Nearly all the experiments which have been explained serve to prove the mechanical power of the atmosphere; and the question how it could be converted into a motive power available for the conveniences of society has been

a problem of great interest to engineers. Even two centuries ago the notion was entertained of producing motion economically, for the purpose of transit, by means of the pressure of the atmosphere. The original thought may at least be traced back with certainty to the celebrated Dr. Papin; in succession long afterwards came Lewis, Vallance, Medhurst, and Pinkus, whose speculations excited in their day some attention. Towards the close of the last century Murdoch was devoting his attention to this subject. The means of propulsion he proposed to employ was watery vapour working an air-pump; his plan, however, consisted simply of an exhausted tube, through which might be propelled a hollow sphere containing letters and packages. In the year 1810 a proposal was made by Medhurst, the Danish engineer, to put letters and goods in a canal, 6 ft. high and 5 ft. wide, and containing a road of stone and iron, and project them by means of atmospheric rarefaction and condensation. In 1824 an Englishman-Mr. Vallance-made a similar suggestion. His daring plan was to connect Brighton and London by means of an enormous tube, through which, by pumping out the air, carriages were to be propelled with the velocity of a cannon-ball. Another proposal was made by Medhurst: he speedily devised means of propelling his carriage in the open air, and of making a communication between the interior of his propulsion-tube and the outside, preserving it at the same time air-tight. The opening was to be closed by a hydraulic apparatus called a water-valve.

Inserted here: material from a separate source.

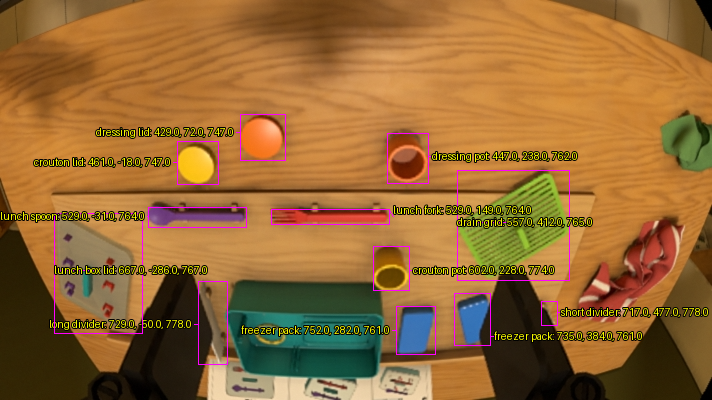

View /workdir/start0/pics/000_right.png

Beautiful as Medhurst's scheme was in theory, it was at that time impracticable, and his experiments were unsuccessful: the water-valve refused to exclude the air from the tube. In this state was the contrivance when taken up by Mr. Pinkus, who suggested the rope-valve, which likewise failed to keep the tube air-tight, and was in turn abandoned.

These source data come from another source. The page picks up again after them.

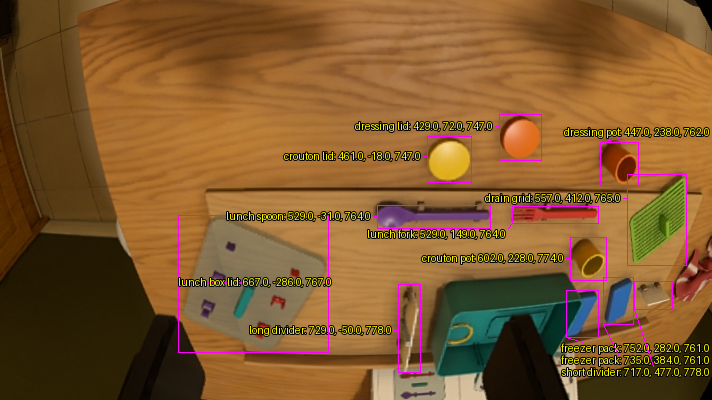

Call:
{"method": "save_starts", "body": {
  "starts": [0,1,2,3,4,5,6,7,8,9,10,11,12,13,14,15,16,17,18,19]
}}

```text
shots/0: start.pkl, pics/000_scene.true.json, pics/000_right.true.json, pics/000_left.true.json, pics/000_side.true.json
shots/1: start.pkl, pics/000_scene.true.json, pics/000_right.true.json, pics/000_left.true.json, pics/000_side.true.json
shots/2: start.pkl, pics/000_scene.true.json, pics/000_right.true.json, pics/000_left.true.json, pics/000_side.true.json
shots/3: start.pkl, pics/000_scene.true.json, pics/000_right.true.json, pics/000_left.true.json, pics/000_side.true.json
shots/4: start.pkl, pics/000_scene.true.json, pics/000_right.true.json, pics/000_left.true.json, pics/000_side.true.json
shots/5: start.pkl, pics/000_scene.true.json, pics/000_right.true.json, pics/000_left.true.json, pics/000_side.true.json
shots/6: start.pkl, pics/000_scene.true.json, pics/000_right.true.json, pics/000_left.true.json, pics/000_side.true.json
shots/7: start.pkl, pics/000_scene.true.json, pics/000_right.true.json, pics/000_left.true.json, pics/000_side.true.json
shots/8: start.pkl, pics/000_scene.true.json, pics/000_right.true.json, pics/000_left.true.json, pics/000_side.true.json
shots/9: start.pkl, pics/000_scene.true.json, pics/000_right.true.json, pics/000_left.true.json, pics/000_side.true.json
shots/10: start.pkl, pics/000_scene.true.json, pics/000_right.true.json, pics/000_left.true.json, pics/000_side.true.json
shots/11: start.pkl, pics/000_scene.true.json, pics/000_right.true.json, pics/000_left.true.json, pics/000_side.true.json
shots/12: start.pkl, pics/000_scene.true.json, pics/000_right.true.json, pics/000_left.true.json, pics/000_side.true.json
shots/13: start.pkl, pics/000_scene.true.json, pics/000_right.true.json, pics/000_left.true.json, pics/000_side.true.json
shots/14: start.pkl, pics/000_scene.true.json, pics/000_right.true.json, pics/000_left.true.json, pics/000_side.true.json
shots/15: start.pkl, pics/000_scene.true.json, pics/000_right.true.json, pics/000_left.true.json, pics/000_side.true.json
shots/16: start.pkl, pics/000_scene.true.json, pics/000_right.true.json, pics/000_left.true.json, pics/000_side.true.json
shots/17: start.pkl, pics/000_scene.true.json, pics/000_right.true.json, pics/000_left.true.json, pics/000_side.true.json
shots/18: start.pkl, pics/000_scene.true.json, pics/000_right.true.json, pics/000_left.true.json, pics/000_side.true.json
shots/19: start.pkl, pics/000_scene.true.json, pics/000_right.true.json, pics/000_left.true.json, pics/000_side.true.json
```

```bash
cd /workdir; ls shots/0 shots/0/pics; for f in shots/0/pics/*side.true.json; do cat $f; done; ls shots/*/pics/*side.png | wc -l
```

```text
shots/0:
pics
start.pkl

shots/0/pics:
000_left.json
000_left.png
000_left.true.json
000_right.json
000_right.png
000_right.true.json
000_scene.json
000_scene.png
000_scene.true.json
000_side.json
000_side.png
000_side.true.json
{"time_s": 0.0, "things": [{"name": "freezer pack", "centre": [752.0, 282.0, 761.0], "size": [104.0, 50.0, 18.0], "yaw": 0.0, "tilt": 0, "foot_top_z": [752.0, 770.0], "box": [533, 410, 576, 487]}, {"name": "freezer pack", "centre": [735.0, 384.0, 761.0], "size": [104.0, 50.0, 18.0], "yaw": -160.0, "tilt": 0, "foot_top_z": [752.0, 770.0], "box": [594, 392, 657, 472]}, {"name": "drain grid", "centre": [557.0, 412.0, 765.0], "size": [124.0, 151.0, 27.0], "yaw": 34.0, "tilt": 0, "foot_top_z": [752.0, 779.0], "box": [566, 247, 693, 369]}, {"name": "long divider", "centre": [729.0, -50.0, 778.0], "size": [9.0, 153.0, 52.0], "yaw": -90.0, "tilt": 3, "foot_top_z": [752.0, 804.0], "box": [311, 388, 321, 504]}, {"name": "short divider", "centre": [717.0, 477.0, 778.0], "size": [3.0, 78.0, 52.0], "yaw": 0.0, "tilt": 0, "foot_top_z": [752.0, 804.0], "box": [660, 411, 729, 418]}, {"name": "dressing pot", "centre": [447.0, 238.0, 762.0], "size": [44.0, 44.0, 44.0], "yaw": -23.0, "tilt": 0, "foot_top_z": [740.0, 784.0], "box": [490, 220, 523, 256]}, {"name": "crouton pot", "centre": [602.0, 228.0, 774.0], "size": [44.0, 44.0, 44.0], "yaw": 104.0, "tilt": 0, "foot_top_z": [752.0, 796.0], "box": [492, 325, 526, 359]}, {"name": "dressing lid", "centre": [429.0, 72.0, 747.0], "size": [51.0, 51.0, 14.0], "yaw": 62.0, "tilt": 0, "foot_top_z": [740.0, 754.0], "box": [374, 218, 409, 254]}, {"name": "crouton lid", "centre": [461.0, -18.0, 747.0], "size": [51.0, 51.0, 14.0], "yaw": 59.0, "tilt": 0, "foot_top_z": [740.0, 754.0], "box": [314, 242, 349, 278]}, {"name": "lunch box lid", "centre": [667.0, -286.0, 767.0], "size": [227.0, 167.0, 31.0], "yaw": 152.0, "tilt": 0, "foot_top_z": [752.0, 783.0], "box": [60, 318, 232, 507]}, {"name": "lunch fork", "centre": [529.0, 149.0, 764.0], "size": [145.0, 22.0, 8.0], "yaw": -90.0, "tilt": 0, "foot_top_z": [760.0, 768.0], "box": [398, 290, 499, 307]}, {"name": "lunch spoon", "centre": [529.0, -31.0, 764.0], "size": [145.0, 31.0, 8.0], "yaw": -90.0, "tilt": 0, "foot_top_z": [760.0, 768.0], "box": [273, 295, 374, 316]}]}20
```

Another inventor came forward in the person of Murdoch's pupil in the Soho factory-Samuel Clegg. The valve invented by him, in conjunction with Mr. Jacob Samuda, of the Southwark Ironworks, gave the final touch to Medhurst's proposal, and led to the construction of the Kingston and Dalkey, the Croydon, and several other atmospheric lines. These lines at last yielded to the locomotive, and ceased to exist.

Murdoch and Vallance proposed the use of a pneumatic tube for the transmission of parcels. With them the motive power and parcel-carriage were both to be in a tube. It is the same with regard to the arrangement of the Pneumatic Despatch Tube of the present day. Medhurst and Vallance proposed to use a pump; but the Despatch Company now attain the same object with an artificial blast, or wind produced by means of a revolving fan.

Mr. Latimer Clark used pneumatic tubes for several years as a means of intercommunication between the Electric Telegraph Company's offices at Lothbury and their branch stations at Cornhill, the greatest length of the tube being three-quarters of a mile. Any one wishing to send a message by telegraph-say to Edinburgh from Cornhill-the message is written down on a piece of paper, rolled up in a small gutta percha box, and placed in the tube; by the pressure of the atmosphere it is quickly blown through the tube, just like a pea out of a pea-shooter, and falls out of the end of the pipe at Lothbury; the box is opened, and the paper with the message written upon it is handed over to the operator at the telegraph instrument in connection with Edinburgh, and the message is instantly sent.

The Pneumatic Parcel Despatch tube, delineated at the head of this article, p. 433, Fig. 401, is now working most successfully between the arrival platform

of the Euston Square Station and the North-Western District Post Office in Eversholt Street; and it is better, for the sake of simplicity, first to explain the arrangements which are made for the purpose of sending carriages containing letters to and fro.

On entering the building erected for the necessary machinery at Euston Square, the engineer in charge points out the pneumatic tube, which is very much like an elliptical gas-main, 33 in. by 30 in. wide, and laid at an average depth of about 9 ft. below the road.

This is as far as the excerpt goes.